Étiquette : Gallery
La GALERIE GRATADOU-INTUITI présente du 16 mars au 22 avril 2017 « Marie, une histoire possible », une œuvre de MARC DEL PIANO
Le faux, élément incontournable de l’uchronie comme médium. Au commencement, l’idée d’une représentation différente. Sculptée, Marie représentée comme mère mais avant tout comme femme, semblable aux autres. En réalisant avec les techniques ancestrales, taille dans le bois, enduit de colle de peau de lapin, dorure à la feuille, polychromie, une statue d’église, une Madone portant son bébé mais aussi enceinte d’un deuxième, je souhaitais proposer un changement de paradigme.
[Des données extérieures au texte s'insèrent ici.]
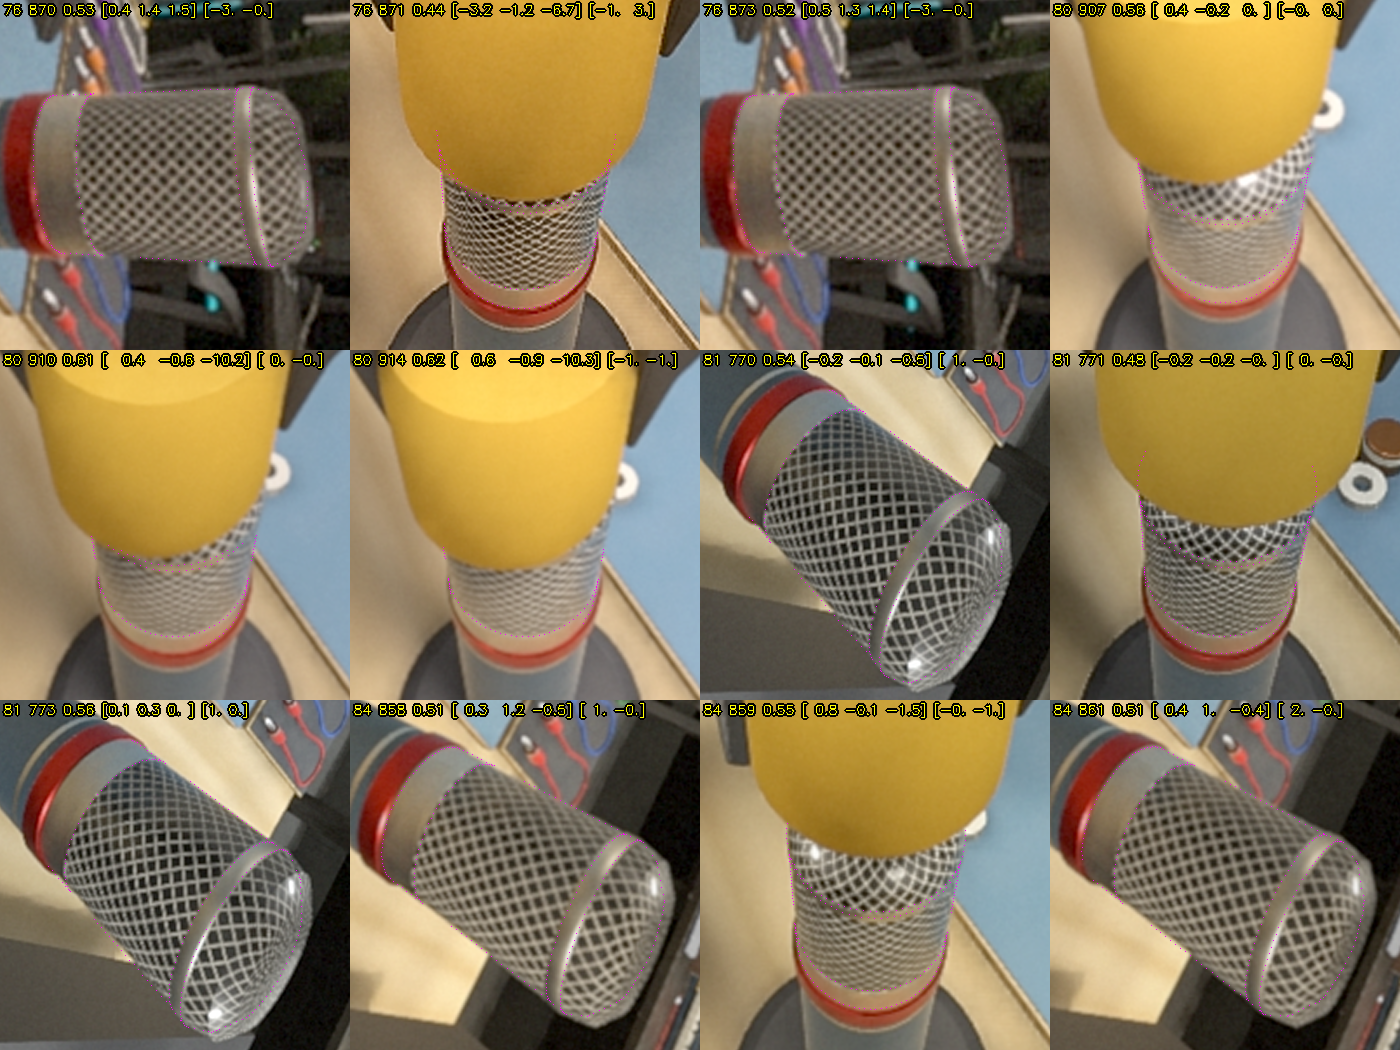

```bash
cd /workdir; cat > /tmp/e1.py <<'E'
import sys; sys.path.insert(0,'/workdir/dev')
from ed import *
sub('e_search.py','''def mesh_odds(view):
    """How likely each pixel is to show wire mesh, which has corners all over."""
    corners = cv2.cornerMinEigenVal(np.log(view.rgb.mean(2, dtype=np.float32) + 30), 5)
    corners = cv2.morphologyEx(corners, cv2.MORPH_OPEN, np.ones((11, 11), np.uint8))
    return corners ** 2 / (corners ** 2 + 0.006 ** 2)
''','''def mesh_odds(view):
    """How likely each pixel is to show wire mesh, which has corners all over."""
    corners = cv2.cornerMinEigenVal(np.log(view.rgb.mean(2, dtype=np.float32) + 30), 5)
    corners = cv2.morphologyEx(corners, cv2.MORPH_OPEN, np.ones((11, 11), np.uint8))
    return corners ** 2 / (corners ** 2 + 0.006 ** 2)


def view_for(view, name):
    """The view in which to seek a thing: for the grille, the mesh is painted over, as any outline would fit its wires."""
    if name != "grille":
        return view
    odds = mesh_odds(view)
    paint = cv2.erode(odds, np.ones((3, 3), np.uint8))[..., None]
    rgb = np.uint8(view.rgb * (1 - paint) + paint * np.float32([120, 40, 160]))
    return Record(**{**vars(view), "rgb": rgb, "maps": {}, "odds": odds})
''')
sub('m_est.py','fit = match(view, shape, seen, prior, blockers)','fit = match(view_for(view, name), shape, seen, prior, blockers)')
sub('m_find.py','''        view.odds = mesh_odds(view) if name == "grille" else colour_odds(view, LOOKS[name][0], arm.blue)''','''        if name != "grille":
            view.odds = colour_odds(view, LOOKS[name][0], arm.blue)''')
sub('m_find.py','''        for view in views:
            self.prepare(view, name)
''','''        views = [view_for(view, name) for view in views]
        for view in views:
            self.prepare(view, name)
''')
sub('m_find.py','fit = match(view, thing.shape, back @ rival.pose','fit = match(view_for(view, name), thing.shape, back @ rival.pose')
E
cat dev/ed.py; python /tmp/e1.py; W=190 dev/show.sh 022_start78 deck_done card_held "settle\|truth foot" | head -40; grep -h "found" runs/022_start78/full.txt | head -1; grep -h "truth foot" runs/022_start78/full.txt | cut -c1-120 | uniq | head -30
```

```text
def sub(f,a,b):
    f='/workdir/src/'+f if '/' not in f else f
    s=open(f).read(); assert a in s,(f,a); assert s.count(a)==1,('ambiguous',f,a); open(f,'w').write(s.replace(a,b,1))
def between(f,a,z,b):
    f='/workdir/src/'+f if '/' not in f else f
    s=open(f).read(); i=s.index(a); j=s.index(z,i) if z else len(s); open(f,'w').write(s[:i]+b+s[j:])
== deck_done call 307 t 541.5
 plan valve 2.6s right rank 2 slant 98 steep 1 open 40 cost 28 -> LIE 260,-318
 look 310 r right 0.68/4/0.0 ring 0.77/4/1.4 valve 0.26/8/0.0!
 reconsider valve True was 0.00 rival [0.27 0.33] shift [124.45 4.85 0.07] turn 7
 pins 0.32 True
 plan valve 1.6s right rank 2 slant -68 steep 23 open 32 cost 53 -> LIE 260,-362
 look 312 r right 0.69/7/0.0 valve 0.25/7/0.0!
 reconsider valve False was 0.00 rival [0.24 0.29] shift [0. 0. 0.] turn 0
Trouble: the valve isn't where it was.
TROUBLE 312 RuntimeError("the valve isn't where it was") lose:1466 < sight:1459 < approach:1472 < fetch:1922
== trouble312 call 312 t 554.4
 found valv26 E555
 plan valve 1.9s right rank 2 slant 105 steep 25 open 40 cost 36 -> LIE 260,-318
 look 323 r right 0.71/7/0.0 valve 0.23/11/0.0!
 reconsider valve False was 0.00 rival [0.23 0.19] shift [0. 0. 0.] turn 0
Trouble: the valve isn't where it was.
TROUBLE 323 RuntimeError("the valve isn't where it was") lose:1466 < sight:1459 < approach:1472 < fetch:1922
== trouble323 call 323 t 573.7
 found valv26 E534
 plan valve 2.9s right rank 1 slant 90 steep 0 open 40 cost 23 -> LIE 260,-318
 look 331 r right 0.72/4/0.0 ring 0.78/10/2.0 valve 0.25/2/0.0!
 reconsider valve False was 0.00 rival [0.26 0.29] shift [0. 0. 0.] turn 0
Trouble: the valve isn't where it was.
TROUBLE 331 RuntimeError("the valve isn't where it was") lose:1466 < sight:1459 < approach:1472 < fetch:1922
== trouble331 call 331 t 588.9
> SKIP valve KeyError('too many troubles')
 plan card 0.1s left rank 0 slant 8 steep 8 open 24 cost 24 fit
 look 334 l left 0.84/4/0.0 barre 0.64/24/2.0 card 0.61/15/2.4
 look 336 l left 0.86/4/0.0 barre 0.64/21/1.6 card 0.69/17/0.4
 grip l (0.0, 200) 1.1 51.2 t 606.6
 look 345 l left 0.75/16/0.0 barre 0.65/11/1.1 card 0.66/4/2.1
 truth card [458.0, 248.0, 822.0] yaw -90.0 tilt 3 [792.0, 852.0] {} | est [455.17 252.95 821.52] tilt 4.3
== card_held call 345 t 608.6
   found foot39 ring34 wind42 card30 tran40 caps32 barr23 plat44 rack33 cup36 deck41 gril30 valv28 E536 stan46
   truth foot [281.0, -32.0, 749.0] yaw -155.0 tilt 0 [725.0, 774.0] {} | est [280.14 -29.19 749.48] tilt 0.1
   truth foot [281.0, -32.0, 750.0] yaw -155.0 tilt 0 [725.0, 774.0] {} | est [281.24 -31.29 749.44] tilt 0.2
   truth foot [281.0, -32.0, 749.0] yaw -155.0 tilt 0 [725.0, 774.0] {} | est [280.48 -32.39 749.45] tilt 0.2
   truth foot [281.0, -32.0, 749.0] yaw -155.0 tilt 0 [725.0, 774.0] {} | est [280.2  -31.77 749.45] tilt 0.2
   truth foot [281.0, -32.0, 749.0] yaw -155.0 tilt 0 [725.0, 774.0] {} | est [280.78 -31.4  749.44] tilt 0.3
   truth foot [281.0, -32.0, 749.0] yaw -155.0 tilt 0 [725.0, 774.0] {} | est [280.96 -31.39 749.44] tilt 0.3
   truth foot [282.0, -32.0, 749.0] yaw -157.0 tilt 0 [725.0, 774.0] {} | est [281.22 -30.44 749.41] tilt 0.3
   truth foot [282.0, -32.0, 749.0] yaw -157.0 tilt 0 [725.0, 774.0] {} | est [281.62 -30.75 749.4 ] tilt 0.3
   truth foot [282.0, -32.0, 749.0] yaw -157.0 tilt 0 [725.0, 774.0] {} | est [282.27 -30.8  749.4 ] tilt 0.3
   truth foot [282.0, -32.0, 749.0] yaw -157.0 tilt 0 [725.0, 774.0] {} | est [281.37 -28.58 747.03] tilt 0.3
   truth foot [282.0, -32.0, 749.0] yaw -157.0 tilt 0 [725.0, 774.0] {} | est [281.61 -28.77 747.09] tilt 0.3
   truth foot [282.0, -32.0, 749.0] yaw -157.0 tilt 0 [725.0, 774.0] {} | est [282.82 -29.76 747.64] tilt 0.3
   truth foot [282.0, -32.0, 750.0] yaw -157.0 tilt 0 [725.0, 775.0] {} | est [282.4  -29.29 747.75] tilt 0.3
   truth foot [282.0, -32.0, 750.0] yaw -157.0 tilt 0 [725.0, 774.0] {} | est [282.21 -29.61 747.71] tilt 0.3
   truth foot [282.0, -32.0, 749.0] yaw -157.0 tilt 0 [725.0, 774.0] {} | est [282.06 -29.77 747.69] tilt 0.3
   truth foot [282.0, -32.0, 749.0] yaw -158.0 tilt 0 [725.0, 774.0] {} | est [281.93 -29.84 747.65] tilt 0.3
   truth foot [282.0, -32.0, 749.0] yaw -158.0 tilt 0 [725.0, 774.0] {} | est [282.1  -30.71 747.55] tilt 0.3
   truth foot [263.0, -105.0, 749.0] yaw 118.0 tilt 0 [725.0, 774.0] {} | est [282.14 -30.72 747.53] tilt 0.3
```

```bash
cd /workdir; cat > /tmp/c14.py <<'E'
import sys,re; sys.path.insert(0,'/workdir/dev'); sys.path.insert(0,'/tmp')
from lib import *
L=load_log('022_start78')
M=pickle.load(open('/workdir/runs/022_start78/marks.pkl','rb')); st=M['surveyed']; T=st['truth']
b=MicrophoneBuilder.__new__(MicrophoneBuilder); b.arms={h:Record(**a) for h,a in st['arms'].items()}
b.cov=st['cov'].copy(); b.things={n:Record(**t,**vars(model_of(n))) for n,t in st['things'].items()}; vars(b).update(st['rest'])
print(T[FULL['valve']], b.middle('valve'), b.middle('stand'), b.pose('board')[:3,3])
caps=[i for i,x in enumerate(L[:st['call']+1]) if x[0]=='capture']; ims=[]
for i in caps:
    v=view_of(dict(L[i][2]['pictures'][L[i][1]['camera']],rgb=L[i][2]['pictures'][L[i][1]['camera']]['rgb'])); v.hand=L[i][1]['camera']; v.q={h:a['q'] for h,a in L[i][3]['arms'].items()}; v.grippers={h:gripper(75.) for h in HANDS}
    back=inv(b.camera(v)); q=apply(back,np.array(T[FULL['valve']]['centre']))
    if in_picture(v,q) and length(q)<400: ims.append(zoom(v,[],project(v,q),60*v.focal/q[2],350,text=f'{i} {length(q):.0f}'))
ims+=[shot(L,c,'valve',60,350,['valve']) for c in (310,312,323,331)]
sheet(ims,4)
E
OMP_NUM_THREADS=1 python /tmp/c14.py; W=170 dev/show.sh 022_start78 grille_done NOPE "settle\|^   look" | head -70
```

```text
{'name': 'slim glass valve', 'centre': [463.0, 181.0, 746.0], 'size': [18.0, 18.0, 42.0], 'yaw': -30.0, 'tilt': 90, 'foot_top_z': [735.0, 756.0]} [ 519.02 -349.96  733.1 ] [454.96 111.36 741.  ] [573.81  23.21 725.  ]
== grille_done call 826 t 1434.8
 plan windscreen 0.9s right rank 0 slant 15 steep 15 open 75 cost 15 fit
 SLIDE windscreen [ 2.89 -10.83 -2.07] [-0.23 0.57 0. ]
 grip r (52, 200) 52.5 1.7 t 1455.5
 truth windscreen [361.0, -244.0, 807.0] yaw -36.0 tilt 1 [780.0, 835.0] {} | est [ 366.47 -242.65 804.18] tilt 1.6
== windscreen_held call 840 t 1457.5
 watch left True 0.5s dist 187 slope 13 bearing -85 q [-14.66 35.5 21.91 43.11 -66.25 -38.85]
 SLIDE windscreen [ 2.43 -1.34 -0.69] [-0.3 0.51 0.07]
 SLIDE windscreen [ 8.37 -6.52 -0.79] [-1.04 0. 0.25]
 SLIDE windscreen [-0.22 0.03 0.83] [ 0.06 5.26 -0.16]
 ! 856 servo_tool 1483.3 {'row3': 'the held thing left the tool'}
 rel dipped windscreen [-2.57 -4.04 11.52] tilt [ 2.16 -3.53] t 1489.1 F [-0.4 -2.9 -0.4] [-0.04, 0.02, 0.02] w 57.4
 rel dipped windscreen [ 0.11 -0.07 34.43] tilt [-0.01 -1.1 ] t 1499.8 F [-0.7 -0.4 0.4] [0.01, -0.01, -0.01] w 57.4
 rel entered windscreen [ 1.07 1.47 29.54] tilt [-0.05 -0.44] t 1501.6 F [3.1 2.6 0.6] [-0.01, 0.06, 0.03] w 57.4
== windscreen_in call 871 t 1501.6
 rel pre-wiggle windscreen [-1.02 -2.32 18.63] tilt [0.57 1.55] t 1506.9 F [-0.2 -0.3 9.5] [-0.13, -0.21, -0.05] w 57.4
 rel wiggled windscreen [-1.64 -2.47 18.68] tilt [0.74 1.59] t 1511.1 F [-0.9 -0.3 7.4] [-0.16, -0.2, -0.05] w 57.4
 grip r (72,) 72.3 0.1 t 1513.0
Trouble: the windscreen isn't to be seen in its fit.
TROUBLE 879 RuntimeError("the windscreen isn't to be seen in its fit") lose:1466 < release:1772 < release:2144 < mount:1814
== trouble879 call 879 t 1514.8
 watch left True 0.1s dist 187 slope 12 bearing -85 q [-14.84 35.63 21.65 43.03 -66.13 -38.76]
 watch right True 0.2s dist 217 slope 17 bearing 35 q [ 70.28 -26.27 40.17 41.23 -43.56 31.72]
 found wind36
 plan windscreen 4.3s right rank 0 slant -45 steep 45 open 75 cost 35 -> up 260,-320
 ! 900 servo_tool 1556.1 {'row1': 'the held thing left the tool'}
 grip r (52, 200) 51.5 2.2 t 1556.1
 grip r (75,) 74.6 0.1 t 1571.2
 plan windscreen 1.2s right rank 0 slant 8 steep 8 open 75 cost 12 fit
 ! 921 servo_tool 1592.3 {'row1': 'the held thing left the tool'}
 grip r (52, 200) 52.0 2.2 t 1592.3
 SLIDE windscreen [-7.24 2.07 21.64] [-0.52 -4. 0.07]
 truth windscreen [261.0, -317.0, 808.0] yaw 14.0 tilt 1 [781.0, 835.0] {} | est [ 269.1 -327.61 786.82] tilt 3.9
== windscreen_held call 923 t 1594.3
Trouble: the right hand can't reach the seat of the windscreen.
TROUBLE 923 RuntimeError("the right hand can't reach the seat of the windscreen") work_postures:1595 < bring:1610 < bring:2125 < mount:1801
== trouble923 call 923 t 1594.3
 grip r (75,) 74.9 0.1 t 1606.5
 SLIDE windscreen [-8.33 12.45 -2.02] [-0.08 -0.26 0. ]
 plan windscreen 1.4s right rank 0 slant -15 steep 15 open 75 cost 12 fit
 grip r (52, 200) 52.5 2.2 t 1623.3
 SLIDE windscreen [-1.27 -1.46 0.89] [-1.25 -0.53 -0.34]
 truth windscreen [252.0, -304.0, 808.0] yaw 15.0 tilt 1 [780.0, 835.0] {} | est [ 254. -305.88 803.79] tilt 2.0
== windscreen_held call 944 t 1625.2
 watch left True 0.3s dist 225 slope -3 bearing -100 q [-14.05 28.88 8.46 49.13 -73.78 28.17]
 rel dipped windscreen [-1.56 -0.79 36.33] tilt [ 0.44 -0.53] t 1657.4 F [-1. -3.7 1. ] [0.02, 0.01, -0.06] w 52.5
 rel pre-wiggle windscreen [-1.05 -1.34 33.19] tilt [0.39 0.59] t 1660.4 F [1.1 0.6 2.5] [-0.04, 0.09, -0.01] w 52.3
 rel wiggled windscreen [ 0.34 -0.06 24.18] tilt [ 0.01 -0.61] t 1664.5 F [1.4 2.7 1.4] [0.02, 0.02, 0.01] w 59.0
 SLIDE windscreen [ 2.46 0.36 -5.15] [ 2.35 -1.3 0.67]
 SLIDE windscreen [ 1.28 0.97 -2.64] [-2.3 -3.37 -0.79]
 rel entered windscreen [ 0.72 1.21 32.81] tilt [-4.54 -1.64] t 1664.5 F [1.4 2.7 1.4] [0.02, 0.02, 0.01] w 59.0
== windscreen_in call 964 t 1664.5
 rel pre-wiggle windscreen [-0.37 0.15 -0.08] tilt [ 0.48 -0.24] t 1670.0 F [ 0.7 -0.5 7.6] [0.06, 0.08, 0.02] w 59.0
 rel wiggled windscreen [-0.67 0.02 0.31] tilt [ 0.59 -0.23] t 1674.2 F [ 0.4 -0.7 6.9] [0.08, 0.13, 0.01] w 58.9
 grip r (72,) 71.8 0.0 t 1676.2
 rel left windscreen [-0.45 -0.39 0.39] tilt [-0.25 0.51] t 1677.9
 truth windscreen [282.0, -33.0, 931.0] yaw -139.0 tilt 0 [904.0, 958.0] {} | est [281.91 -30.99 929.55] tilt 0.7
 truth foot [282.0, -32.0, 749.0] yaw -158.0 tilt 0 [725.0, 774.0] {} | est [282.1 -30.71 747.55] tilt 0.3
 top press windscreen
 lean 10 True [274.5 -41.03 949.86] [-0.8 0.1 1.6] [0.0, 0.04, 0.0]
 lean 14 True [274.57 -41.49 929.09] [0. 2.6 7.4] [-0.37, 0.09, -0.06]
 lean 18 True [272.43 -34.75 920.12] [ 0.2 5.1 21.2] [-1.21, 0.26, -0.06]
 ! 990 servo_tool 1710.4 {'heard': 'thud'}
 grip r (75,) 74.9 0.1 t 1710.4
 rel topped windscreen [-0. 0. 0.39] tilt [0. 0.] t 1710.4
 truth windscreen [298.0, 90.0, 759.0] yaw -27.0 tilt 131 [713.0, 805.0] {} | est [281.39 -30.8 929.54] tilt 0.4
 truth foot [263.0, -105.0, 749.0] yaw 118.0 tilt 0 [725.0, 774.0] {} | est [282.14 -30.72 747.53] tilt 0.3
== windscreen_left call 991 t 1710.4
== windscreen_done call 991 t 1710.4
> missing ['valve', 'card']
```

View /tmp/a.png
Fidèle à ce que racontent les premiers Évangiles citant le nom des frères de Jésus, je propose une image de Marie plus réelle que celle de l’Immaculée Conception. Marie devient femme, fille-mère, puis mère des autres enfants que lui donne Joseph. J’esquisse, par cette uchronie, ce qu’aurait été notre société sans cette culpabilité que les religions font porter aux femmes, source de drames. Drames sociaux et psychologiques que j’évoque dans la deuxième pièce, une autre uchronie qui, au travers des évolutions techniques et esthétiques de la photographie, reconstitue l’ascendance fantasmée d’une femme née sous X. Dans les deux cas masquer le péché originel, la chair que stigmatise trois femmes. La première, à l’origine de notre civilisation, Marie, pour laquelle le mythe efface l’acte de chair, la propulsant, paradoxalement, en tant que Vierge, comme icône de la femme. La seconde, qui, au milieu du XXème siècle, n’a pu assumer son rôle de mère pour une raison inconnue. On peut imaginer que son accouchement sous X a été causé par la bienséance, fille de bourgeois engrossée dans le péché ou, fille de pauvre qui ne pouvait assumer le fruit amer d’un moment de faiblesse ou d’un viol. Et aujourd’hui, la troisième, cet enfant non souhaité, cette fille née sous X face au mur établi par la loi, devant porter le poids de son abandon et du mystère que représente ses ascendants, se sentant coupable de ne pas pouvoir donner une histoire familiale à ses enfants. Cette dernière mère est une amie, à qui j’ai suggéré un jour d’inventer de toute pièce un passé idéalisé. Plus tard, je lui ai proposé d’inventer des fragments de ce passé au travers d’un parcours dans le temps, séquencé par un bref parcours symbolique dans l’Histoire de la photographie. J’utilise le visage d’une de ses filles pour faire exister une arrière-grand-mère, une grand-mère et une mère.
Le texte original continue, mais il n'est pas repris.